The building is the result of an international ideas competition and houses the central Fire Department of Bilbao, serving a European urban area of over one million people. Like traditional European fire stations, it establishes its civic presence through a large urban square, opening itself to the city.
The project emerges from the character of its environment. The rainy atmosphere seems to settle over the site, where the ground, the surrounding hills, the city below, the distant mountains across the river, and even the humid air merge into an almost continuous whole. Glass and crumpled aluminum extend this condition, becoming a material expression of that atmosphere while also recalling the industrial heritage of Bilbao and the Basque Country—those 19th-century building-machines and processing structures that transformed the region and shaped its identity.
Conceived as an efficient operational system, the building supports the work of first responders through a precise overlap of functions—rest, preparation, and action.
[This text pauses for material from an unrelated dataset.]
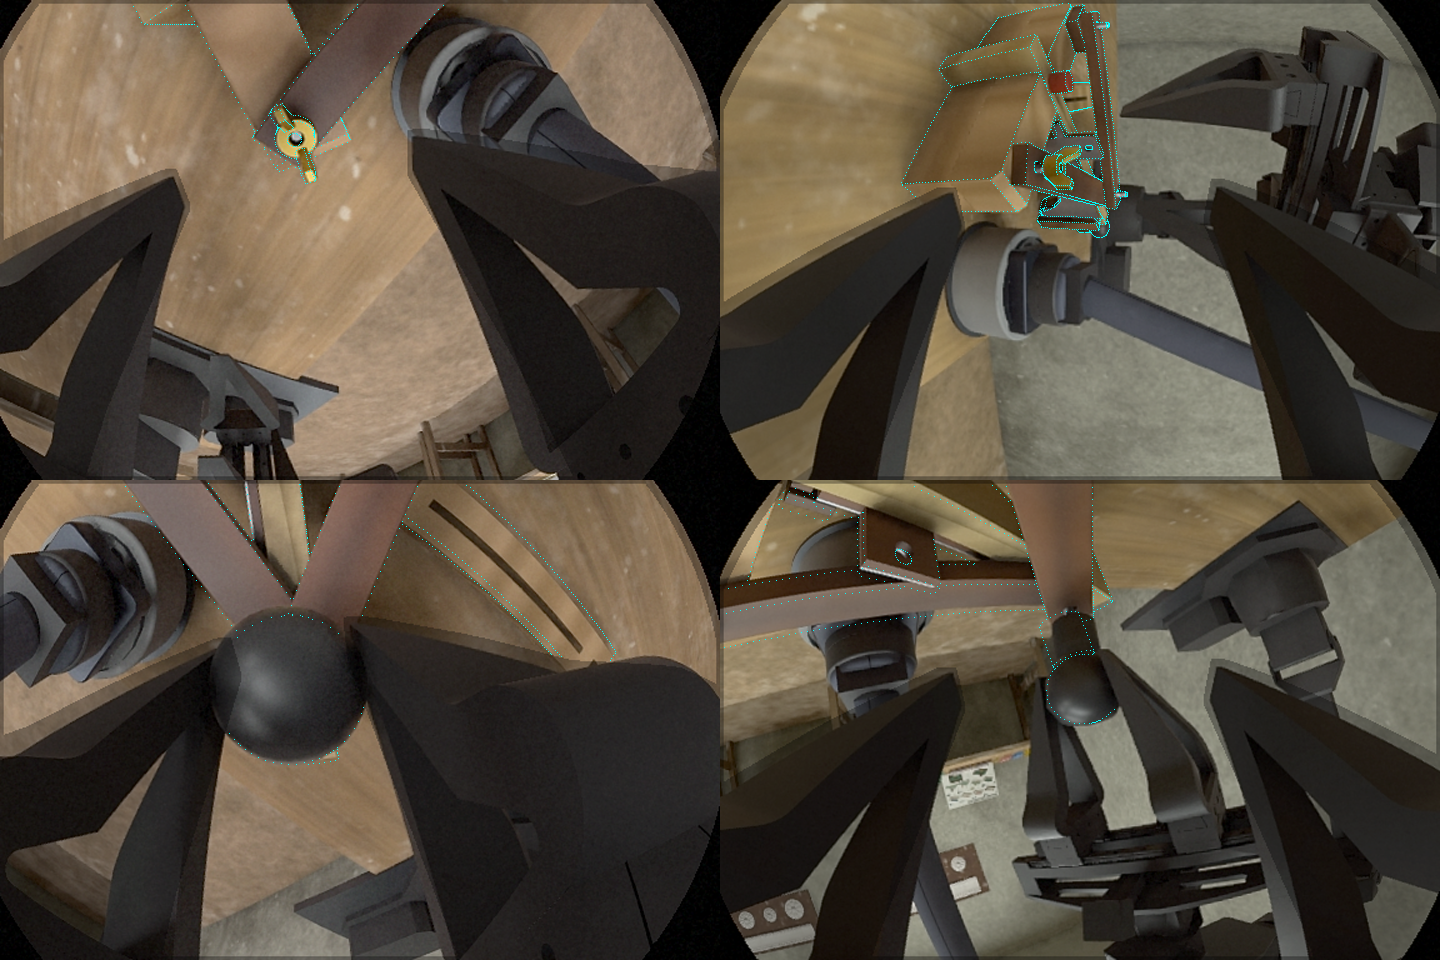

A capillary network of fire poles and vertical connections ensures immediate response and continuous readiness.
Inside, the Firemen’s House opens toward the valley. From within, the dense urban fabric appears compressed along the narrow riverbanks, while the surrounding green landscape, with its steep and rain-soaked slopes, encloses the city and presses it toward the estuary.



The building deliberately avoids conventional finishing details. Rather than applying a superficial decorative layer, it preserves the construction process itself. The physical labor of those who built it remains present and tangible. Although fully operational, the building still carries the imprint of that manual effort—an essential part of its character.